In C language, how will you treat the constant 3.14 explicitly as a long double literal? Add the correct type suffix to the numeric constant so the compiler stores it as long double.

Difficulty: Easy

Correct Answer: use 3.14L

Explanation:


Introduction:
In C programming, floating constants can be forced to a particular floating type by adding a suffix. This question checks whether you know the correct suffix to create a long double literal from a decimal number like 3.14.


Given Data / Assumptions:

  • Literal: 3.14
  • Goal: make it a long double
  • Environment: standard C syntax for literal suffixes


Concept / Approach:
By default, an unsuffixed floating constant such as 3.14 is of type double. C allows suffixes to change the type: 'f' or 'F' yields float, and 'l' or 'L' yields long double. No other multi-letter combinations apply to decimal floating constants.


Step-by-Step Solution:
1) Start with the constant 3.14 (type: double by default).2) To request long double, append the uppercase L suffix.3) The resulting token 3.14L is parsed as type long double by the compiler.4) No additional casts are required when the literal itself has the desired type.
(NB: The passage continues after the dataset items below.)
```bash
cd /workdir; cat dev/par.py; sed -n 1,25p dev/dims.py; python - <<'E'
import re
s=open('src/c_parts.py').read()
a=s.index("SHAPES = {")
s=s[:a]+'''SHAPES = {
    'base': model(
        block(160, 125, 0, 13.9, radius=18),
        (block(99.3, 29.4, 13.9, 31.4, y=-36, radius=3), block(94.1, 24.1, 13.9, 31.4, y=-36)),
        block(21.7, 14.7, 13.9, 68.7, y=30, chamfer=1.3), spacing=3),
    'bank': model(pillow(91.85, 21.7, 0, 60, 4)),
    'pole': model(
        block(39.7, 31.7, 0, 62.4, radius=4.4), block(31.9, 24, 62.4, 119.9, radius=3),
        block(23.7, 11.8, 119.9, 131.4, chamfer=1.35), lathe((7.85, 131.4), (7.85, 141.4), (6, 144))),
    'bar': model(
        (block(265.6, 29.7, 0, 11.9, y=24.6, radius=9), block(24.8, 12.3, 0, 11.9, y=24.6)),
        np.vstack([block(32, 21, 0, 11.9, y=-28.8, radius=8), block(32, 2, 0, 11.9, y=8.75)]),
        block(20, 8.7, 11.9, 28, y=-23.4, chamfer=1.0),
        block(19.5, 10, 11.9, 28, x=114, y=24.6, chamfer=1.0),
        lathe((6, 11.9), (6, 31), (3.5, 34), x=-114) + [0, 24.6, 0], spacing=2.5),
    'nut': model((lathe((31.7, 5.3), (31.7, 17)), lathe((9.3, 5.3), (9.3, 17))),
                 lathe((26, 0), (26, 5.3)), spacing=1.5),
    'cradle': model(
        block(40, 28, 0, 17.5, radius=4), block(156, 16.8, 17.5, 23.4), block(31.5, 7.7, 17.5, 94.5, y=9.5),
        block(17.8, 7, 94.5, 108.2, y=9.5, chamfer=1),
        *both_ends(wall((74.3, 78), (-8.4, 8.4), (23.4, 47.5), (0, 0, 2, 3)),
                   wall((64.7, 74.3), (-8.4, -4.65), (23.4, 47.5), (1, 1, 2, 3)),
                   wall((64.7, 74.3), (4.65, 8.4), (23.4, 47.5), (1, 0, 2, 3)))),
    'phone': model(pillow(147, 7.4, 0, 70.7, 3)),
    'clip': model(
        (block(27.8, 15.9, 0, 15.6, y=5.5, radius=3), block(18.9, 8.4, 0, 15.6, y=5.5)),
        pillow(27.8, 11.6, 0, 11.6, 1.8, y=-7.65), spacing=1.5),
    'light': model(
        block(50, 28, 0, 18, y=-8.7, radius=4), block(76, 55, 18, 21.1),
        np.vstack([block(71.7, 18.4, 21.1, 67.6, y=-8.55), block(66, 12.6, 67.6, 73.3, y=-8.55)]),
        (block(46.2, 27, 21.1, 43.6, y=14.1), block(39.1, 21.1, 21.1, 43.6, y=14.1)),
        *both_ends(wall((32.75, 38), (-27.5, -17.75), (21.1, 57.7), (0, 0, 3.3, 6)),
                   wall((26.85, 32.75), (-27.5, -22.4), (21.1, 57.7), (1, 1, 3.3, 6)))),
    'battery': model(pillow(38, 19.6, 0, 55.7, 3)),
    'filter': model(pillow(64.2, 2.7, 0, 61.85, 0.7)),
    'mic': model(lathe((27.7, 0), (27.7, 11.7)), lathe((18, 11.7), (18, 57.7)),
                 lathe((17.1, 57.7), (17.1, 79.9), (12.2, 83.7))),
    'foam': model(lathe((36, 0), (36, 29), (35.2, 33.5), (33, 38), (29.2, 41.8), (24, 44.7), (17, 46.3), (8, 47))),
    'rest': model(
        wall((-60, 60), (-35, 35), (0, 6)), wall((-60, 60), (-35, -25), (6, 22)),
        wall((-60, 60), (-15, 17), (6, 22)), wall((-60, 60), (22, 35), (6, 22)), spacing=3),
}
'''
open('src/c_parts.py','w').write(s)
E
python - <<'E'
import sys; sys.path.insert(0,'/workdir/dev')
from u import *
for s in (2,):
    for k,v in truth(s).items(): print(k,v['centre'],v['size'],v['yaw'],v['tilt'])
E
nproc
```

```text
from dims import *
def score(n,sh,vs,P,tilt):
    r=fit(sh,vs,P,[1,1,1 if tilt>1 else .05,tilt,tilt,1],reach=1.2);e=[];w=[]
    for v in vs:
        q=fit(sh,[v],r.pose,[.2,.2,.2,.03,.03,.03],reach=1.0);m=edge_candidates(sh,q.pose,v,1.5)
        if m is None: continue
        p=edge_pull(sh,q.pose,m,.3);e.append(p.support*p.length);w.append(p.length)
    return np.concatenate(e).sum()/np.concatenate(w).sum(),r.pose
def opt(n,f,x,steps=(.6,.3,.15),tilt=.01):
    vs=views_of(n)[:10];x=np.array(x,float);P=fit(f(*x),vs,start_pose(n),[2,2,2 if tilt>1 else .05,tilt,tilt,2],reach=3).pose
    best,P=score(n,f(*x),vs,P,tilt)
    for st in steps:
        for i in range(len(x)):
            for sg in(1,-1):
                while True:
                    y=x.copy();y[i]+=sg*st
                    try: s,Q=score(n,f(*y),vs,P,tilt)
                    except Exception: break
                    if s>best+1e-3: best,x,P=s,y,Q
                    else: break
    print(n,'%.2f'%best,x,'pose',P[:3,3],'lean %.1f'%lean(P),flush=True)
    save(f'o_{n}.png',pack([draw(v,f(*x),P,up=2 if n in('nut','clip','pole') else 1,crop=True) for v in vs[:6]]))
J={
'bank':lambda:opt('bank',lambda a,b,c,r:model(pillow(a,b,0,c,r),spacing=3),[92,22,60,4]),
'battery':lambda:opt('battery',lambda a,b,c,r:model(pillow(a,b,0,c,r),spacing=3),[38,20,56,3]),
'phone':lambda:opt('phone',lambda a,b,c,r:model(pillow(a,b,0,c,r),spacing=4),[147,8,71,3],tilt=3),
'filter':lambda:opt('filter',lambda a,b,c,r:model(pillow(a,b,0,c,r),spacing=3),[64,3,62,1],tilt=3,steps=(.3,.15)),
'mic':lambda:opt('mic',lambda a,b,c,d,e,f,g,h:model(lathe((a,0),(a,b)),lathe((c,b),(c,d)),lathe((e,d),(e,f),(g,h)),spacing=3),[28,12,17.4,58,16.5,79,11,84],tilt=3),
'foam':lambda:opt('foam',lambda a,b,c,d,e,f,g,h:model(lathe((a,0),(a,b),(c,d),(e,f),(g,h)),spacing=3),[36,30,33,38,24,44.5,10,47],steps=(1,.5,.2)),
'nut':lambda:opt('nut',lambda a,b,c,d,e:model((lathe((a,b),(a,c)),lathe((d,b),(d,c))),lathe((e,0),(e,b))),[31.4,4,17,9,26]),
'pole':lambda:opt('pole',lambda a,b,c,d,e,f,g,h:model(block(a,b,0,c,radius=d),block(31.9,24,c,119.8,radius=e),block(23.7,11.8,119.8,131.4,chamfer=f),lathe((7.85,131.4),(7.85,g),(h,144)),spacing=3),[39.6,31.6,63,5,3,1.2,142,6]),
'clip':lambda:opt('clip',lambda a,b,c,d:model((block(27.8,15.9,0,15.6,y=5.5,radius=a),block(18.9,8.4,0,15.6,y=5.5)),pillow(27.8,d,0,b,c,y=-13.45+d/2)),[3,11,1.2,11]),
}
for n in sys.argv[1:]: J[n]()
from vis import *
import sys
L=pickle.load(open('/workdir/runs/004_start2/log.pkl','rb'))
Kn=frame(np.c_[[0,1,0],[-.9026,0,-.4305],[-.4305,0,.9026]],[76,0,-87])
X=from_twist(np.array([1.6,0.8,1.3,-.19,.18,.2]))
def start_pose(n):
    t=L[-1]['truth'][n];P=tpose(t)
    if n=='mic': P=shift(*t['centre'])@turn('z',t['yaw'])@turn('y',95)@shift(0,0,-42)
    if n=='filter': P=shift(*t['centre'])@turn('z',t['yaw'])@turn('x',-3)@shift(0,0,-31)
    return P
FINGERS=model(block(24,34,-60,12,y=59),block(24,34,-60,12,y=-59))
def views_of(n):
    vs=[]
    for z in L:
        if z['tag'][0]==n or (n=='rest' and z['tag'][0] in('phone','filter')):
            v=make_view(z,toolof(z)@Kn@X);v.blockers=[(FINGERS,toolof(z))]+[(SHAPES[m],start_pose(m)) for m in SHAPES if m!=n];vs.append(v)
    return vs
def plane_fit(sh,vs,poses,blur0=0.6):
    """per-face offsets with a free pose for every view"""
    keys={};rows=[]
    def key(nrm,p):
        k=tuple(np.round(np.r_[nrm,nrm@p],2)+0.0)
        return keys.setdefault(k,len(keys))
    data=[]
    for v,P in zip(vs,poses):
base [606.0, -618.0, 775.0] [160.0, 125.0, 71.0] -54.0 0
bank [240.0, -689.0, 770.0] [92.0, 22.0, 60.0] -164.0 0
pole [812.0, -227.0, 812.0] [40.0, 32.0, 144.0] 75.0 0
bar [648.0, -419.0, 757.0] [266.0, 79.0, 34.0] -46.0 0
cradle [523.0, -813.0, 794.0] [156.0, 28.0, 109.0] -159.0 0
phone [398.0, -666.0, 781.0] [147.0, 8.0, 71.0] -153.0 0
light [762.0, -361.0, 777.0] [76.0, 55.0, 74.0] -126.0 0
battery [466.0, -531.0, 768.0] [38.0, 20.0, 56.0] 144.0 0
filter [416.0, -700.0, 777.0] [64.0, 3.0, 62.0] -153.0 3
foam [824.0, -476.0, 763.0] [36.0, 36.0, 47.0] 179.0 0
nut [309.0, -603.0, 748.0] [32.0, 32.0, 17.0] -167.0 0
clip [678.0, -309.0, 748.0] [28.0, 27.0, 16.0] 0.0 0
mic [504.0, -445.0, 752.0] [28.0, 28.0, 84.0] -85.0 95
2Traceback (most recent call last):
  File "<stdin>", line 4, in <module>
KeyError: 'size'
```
Verification / Alternative check:
You can confirm by using sizeof with the literal in an expression context or by assigning it to a long double variable and observing that no narrowing conversion occurs.


Why Other Options Are Wrong:
3.14LD: 'LD' is not a valid suffix; only 'L' is defined for long double.3.14DL: 'DL' is not a recognized suffix pattern.3.14LF: Combining 'L' and 'F' is invalid for decimal floating constants.


Common Pitfalls:
Using lowercase 'l' can be confused with '1' in some fonts; prefer uppercase 'L' for clarity. Do not add two-letter combinations such as 'LD' expecting them to work; the standard specifies single-letter suffixes.